SEN. NEWTON: Thank you. I want to thank you for coming to Connecticut to give your testimony. When was it that they found the DNA, after how many years?

LAWRENCE ADAMS: It wasn’t DNA. It was exculpatory evidence. It took 31 years.

SEN. NEWTON: Thirty-one years?

LAWRENCE ADAMS: Yes.

SEN. NEWTON: Did you have a public defender?

LAWRENCE ADAMS: Excuse me?

SEN. NEWTON: Did you have a public defender or a lawyer?

LAWRENCE ADAMS: In the beginning, I had a public defender.

[CHAIRMAN OF THE JUD. COMMITTEE] SEN. MCDONALD: All right. Senator, I really don’t even know how to address that.

SEN. NEWTON: The point I’m trying to get at, and you all laugh, but this is very serious, is that in some cases, it’s been proven that those who can afford attorneys have a better chance. I’m not saying anything bad about public defenders, but in some incidents, you know, cases have been proven.

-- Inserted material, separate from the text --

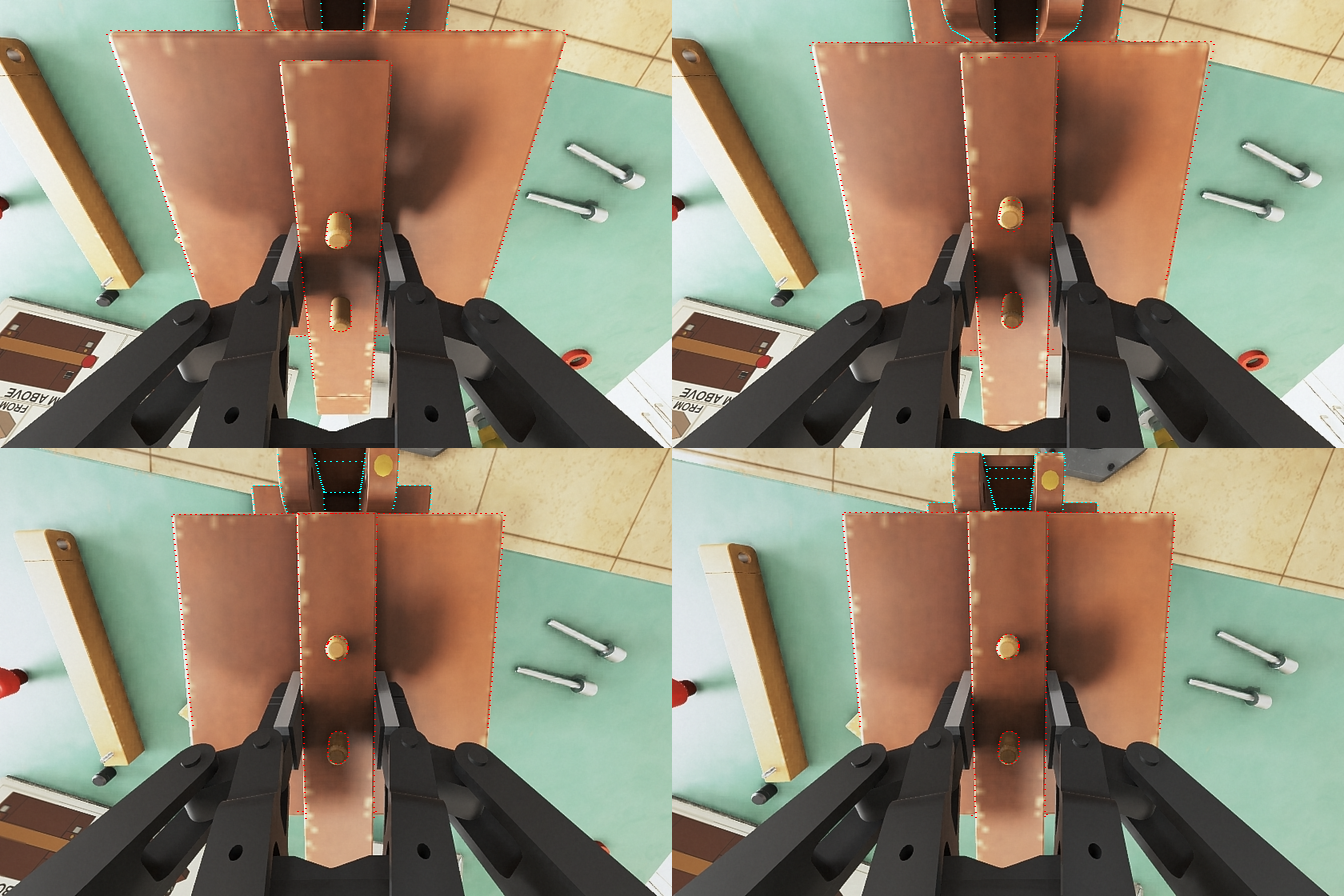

If you have a high-price lawyer, you stay out of jail. You know, that is the point I was trying to get to, not to disparage anything about our public defenders throughout this country. When you have your own lawyer, it seems that he might be able to collect that evidence, as you said. You know, that was the only point that I was making.

LAWRENCE ADAMS: It has been my experience, right, that I would say that I was unique in the fact that my lawyer, Mr. John Battarac, did work that I don’t think anybody else could have done. I was fortunate to that extent.

SEN. MCDONALD: Thank you very much. I should just note for the record that actually the Chief Public Defender’s Office has probably the greatest breadth of information in history on the defense of capital cases than any other group of attorneys in the state. Are there other questions? Senator Handley followed by Senator Cappiello.

Then the hearing continues.

Amazing, just amazing. Not like we don’t get crap from our clients anyway, now we have a state Senator who doesn’t acknowledge that public defenders are lawyers. Not once did the Senator make the distinction in terms of public defenders as opposed to private attorneys. He kept referring to private attorneys simply as “attorneys”.

In any event, if you have time time, read as much of the transcript as you can – it’s pretty powerful, moving stuff.